Actuel – 24.06.2020

Le petit bout de la lunette

Puisque je n’ai achevé aucune des études que j’ai entamées et que j’ai déçu ma mère en chacun des espoirs qu’elle avait fondé sur moi, le journalisme constitue ma dernière chance de ne pas mourir aussi benêt que je suis né.

Alors quand Serge Michel, sur le point de créer Heidi.news, me propose un sujet dont je ne connais que l’usage quotidien que chacun en fait, qu’il me décrit une poudre miraculeuse capable d’éliminer l’odeur des déjections humaines, qu’il me parle de Bill Gates, de science, de pouvoir et d’argent, alors je me précipite dans un avion long-courrier – c’était au temps d’avant, lorsque le long-courrier n’était pas encore une légende ancienne.

Un bon sujet est celui qui, sur la base d’une simple phrase balancée à l’encan dans un dîner entre amis, capte l’attention, suscite l’amusement ou le dégoût, tout sauf l’ennui. La révolution des toilettes, je l’ai appris peu à peu, à force de voler de New Delhi à Pékin et de Genève à Johannesburg, est un merveilleux sujet. Il questionne nos fondamentaux (l’absolue nécessité de se débarrasser de nos déchets organiques), nos données anthropologiques, il questionne l’idée même de développement, de technologie, de santé publique, de culture et même de valeur.

J’ai entendu très au début de mon reportage une femme, directrice du plus grand lobby des toilettes (la Toilet Board Coalition à Genève), m’expliquer qu’elle déniait à ses employés le droit d’utiliser le terme « excrément » ; elle exige d’eux qu’ils parlent de « ressources » parce que la révolution est d’abord histoire de perception.

Peu à peu, à force qu’on m’offrait des échantillons séchés de merde indienne en guise de fertilisant, que je visitais des latrines africaines, à force de parler midi et soir des mérites de la séparation de l’urine et des matières fécales, après avoir vu Bill Gates brandir devant un parterre de cols blancs une jarre pleine de caca, mes propres barrières psychologiques sont toutes tombées.

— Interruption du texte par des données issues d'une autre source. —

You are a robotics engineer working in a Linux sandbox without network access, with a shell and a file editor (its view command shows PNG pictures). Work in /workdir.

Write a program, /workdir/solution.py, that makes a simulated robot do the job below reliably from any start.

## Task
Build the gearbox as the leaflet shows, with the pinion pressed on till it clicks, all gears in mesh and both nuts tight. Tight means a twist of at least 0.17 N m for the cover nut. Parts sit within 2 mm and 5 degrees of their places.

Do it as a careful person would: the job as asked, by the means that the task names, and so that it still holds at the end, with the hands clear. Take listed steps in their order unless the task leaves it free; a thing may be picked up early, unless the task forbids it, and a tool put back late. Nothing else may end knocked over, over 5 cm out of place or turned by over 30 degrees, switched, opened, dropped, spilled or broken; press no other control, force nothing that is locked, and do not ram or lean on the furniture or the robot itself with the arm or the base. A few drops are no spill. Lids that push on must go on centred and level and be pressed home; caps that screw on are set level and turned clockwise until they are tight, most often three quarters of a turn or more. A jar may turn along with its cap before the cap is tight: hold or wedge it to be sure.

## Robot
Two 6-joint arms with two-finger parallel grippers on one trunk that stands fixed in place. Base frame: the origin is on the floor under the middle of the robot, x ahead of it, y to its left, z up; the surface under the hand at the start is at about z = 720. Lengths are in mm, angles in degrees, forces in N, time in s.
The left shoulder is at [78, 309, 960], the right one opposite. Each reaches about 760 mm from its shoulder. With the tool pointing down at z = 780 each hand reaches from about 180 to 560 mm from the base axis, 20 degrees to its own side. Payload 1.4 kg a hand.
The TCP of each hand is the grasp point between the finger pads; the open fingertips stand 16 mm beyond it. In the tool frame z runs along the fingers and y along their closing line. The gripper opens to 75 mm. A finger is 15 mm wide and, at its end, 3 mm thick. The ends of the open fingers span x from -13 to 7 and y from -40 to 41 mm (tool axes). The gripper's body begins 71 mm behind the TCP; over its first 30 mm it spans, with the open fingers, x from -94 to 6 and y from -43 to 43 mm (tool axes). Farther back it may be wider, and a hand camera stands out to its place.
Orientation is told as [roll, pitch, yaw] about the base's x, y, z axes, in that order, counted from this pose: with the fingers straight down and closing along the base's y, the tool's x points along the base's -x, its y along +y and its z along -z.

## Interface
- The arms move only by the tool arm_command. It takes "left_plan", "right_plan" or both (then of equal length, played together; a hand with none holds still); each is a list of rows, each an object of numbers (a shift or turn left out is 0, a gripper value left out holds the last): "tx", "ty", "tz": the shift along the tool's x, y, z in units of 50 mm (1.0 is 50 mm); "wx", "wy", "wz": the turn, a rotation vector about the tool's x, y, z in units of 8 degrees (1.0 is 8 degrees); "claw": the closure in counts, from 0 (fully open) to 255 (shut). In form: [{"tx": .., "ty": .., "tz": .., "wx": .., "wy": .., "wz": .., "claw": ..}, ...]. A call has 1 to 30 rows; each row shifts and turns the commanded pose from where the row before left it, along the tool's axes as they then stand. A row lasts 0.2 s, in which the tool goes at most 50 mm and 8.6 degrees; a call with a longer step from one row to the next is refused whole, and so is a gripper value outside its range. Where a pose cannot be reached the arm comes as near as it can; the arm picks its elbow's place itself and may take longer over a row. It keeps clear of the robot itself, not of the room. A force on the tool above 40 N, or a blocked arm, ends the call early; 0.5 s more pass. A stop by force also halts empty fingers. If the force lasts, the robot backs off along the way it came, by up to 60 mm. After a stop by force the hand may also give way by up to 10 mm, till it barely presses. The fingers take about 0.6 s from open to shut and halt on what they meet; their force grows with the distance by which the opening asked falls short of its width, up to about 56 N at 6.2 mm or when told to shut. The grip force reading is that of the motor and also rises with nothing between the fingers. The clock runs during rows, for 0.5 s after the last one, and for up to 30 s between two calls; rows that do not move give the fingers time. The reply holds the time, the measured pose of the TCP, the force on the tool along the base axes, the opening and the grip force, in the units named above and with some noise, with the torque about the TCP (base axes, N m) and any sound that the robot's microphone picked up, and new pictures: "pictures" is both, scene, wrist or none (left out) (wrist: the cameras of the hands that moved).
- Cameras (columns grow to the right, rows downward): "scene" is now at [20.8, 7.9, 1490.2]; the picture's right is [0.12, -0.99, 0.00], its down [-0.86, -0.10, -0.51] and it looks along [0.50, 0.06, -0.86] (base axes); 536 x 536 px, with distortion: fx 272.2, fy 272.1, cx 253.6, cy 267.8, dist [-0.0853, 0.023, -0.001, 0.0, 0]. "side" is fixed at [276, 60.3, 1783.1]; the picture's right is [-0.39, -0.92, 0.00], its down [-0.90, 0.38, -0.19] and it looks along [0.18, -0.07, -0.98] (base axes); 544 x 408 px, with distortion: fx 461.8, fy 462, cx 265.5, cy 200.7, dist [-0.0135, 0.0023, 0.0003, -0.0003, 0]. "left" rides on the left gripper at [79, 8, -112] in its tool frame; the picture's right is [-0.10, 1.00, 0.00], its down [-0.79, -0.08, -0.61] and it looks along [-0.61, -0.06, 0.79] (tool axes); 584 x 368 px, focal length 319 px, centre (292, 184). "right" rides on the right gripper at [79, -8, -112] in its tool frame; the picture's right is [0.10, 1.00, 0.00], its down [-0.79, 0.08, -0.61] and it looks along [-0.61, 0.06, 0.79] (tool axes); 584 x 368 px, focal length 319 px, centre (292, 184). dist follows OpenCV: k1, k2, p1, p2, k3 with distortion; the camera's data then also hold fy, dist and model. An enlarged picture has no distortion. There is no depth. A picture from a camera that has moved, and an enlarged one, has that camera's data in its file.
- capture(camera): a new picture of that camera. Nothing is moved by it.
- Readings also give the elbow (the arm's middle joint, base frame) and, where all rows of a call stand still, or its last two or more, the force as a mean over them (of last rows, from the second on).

Je me retrouvais à parler de mon sujet partout, sans pouvoir m’arrêter, sans même remarquer parfois les signes d’exaspération et la mine circonspecte de mes interlocuteurs. J’étais hanté par les toilettes.

J’ai rencontré une femme indienne dont la sœur avait été mangée par un léopard parce qu’elle était sortie uriner. J’ai rencontré une spécialiste britannique du dégoût qui m’a expliqué pourquoi, sur le plan de l’évolution, la merde était le tabou suprême. J’ai rencontré un réalisateur qui avait réalisé un film sur le sujet pour encourager ses compatriotes à ne plus faire dehors. J’ai rencontré un entrepreneur sud-africain, d’origine pakistanaise, qui battait la campagne pour vendre ses poudres désodorisantes.

Le journalisme est une chose imparfaite, truffée d’erreurs et d’emportements, il est une promesse souvent non tenue, le pari exorbitant du lien maintenu et de la transmission. Il permet, à de rares occasions, de raconter nos refoulés, nos chambardements et de regarder les choses, comme il se doit, à travers le petit bout de la lunette.

Adolescent, je découvrais l’Angola de Kapuscisnki, le bagne d’Albert Londres. On a les terrains qu’on mérite. J’ai écrit sur les WC.

Arnaud Robert, journaliste indépendant, collabore principalement avec le quotidien Le Temps et la RTS. Il est le lauréat du Swiss Press Award 2020 pour ce reportage en 22 épisodes réalisé pour le média en ligne Heidi.news.ch.